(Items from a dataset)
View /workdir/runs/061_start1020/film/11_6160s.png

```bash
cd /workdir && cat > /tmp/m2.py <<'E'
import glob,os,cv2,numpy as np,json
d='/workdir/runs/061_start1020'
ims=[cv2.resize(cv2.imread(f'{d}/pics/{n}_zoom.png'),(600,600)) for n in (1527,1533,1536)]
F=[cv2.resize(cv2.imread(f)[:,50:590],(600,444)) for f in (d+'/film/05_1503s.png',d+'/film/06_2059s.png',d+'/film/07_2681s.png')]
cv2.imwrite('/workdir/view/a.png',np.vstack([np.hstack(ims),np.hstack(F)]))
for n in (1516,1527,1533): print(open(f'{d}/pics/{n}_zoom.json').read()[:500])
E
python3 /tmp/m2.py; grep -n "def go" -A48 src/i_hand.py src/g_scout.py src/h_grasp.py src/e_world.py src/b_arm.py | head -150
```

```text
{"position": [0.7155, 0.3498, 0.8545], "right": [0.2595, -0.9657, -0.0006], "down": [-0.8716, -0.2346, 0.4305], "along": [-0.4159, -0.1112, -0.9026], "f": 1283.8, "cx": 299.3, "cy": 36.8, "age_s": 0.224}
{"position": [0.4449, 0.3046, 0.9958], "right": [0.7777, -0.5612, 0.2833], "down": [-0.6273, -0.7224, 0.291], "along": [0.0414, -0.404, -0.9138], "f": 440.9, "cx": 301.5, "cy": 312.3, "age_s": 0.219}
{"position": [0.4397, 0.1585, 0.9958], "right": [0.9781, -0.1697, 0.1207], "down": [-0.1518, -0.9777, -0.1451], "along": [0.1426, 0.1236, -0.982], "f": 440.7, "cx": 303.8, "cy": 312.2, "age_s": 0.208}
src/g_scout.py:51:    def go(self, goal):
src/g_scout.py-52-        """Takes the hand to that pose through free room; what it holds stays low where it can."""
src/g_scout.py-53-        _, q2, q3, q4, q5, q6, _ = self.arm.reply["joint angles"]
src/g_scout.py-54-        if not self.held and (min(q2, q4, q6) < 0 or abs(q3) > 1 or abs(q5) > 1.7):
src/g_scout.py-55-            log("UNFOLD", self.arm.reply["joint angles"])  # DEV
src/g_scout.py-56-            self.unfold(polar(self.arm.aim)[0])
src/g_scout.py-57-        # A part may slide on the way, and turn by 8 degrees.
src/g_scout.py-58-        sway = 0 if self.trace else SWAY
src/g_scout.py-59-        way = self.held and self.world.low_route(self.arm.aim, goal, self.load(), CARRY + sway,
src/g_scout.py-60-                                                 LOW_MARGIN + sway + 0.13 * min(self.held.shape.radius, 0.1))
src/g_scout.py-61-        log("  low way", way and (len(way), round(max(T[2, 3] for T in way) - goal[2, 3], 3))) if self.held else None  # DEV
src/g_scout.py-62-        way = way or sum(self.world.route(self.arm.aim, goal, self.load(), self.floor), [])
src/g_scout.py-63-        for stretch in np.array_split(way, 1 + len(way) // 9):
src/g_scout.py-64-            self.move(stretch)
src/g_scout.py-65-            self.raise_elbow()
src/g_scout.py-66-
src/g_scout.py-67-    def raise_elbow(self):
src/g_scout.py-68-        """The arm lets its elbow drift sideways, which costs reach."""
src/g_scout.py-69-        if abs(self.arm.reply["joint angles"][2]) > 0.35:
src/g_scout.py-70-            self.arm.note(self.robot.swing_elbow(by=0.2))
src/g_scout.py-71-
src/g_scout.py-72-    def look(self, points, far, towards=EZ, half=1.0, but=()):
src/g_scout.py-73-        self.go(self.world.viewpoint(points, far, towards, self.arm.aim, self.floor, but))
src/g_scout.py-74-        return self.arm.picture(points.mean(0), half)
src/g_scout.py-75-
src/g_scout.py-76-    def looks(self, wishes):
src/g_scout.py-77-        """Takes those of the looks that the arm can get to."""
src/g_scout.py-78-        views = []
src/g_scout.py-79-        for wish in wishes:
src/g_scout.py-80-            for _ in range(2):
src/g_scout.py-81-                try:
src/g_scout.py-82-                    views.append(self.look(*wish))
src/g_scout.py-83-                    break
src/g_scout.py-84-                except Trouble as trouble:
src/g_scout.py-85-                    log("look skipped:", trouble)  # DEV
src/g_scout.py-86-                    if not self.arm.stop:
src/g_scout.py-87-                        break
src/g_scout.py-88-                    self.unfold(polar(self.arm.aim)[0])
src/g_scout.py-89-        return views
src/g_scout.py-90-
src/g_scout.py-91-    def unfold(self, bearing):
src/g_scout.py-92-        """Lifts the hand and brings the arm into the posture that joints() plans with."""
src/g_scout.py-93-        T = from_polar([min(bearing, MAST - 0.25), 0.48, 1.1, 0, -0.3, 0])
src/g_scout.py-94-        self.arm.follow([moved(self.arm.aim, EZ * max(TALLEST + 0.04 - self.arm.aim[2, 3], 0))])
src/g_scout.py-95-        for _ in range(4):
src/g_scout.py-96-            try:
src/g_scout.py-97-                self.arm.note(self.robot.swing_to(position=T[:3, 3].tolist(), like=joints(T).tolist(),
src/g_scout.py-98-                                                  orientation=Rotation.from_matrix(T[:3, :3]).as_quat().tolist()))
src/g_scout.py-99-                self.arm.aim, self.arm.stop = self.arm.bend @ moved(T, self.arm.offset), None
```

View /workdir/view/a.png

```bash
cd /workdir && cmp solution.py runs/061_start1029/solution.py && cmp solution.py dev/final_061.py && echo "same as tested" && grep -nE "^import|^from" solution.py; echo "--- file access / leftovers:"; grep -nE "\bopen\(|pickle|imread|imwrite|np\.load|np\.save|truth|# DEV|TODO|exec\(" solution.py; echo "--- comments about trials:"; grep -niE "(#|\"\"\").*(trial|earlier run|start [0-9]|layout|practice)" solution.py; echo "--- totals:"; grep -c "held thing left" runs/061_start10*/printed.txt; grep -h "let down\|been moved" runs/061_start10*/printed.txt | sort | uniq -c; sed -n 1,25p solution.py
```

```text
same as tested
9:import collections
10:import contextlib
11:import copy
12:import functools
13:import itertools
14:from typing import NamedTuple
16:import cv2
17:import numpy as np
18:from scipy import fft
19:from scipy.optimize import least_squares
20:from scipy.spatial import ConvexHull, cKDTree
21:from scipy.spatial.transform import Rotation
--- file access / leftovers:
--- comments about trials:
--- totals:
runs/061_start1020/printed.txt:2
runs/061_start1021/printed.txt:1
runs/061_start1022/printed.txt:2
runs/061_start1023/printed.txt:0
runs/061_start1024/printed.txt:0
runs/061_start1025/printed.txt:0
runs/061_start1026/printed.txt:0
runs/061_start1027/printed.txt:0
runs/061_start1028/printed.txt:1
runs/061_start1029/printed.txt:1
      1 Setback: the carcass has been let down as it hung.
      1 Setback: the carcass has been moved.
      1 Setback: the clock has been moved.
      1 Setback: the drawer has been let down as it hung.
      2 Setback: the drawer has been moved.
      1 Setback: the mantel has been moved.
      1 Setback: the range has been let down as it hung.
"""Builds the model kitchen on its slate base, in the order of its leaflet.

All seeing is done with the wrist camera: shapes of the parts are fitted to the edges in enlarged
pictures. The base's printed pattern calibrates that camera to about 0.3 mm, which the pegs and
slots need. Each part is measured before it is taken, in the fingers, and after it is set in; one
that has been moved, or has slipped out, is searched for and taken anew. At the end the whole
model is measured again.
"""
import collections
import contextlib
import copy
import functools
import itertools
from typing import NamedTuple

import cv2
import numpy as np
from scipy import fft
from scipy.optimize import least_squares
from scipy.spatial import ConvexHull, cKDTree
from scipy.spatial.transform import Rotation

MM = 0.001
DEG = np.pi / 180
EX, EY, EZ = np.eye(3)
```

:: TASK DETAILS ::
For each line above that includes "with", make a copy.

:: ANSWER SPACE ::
src/g_scout.py-92-        """Lifts the hand and brings the arm into the posture that joints() plans with."""
All seeing is done with the wrist camera: shapes of the parts are fitted to the edges in enlarged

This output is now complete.